日系グローバル企業はまだ「リージョン集約」止まり

 一方、日系グローバル企業を調査した結果からは、製薬会社や自動車会社などの単一事業型グローバル企業の場合、比較的グローバル最適化を追求しやすく、総合商社など複数事業型の場合には、「地域」「プロセス」「事業」の3軸で最適化を考える必要があるので難しいということが分かった。

 また、日系企業の場合は単一/複数事業体を問わず、コーポレートのIT部門以外に地域HQや機能HQ、事業部門ごとにIT担当者を配置しているケースが多いという。このことから、ITに関する責任者(CIO)が複数に分散しているため、グローバル最適の意思決定を行うためには、部門や地域の枠を超えて関係部門が連携する仕組みが不可欠であり、かなり経営層に近い権限が必要になってくるとした。

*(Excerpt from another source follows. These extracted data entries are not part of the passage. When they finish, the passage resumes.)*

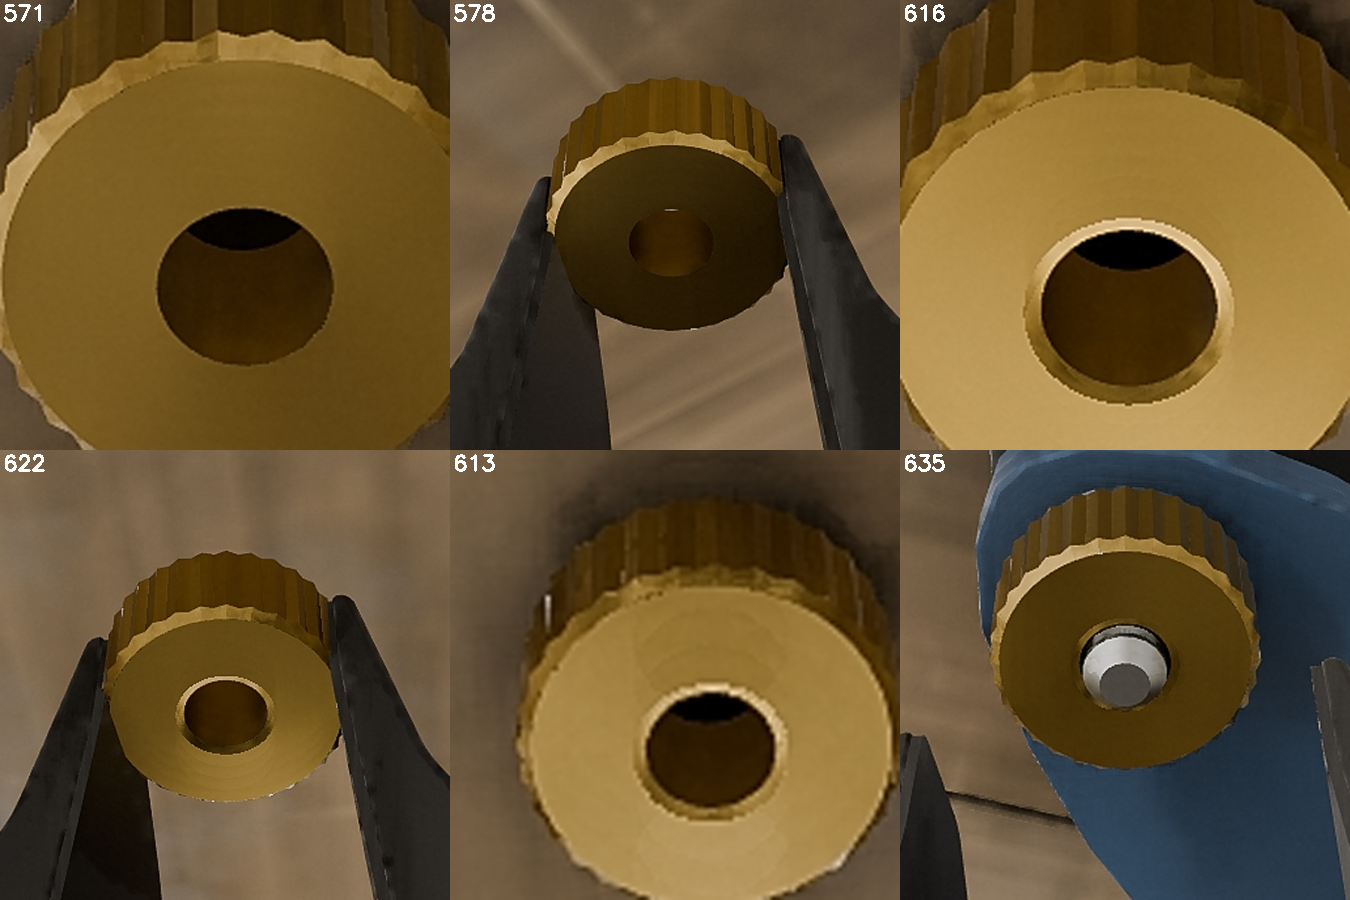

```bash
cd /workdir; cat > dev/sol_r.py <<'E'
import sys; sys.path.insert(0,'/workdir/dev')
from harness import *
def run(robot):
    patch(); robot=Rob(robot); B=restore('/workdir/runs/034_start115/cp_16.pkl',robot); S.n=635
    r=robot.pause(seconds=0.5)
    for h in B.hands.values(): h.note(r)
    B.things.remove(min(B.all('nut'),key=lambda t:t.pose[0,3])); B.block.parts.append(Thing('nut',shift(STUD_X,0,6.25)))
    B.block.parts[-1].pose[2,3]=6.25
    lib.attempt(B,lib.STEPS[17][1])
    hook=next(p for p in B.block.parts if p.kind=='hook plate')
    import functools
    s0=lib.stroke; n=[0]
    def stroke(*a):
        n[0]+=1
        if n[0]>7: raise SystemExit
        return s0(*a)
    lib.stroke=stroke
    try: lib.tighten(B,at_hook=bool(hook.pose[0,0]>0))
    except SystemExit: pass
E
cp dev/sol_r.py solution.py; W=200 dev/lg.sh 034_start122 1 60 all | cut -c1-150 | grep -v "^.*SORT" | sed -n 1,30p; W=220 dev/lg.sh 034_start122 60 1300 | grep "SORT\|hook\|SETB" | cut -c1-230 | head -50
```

 さらに日系企業の場合、「現地のことは現地に任せる」という考え方が強く、国や地域ごとにプロセスが異なるケースが多いため、近年はプロセスの標準化に取り組むケースが増えているとした。その場合、事業部門共通プロセスを一気にグローバル標準に統一するのではなく、まずは日本などで試してから少しずつグローバル化していく方法も考えられる。この場合は、グローバル展開の前段階である、「リージョン集約まで進んでいる段階」だとした。

 これらの調査を分析した結果、グローバル化が進んでいない「拠点分散」レベルの企業は17社中3社、「リージョン集約」までができている企業が10社、「グローバル統合」までできている会社が4社、「グローバル最適」ができている会社は0社だった。なお、グローバル統合までできている4社はすべて外資系企業だったという。木村氏は、「調査結果から、グローバル最適ができている企業がまだないことが判明した。やはりグローバル最適化は難しいということが証明されたともいえる。いま、グローバル最適経営に一番近いのはP&Gだろうが、まだ課題があるだろう。日本はトップダウン形式が難しいと思われるので、ボトムアップ形式で浸透させるケースがよいのではないかと考えている」と分析した。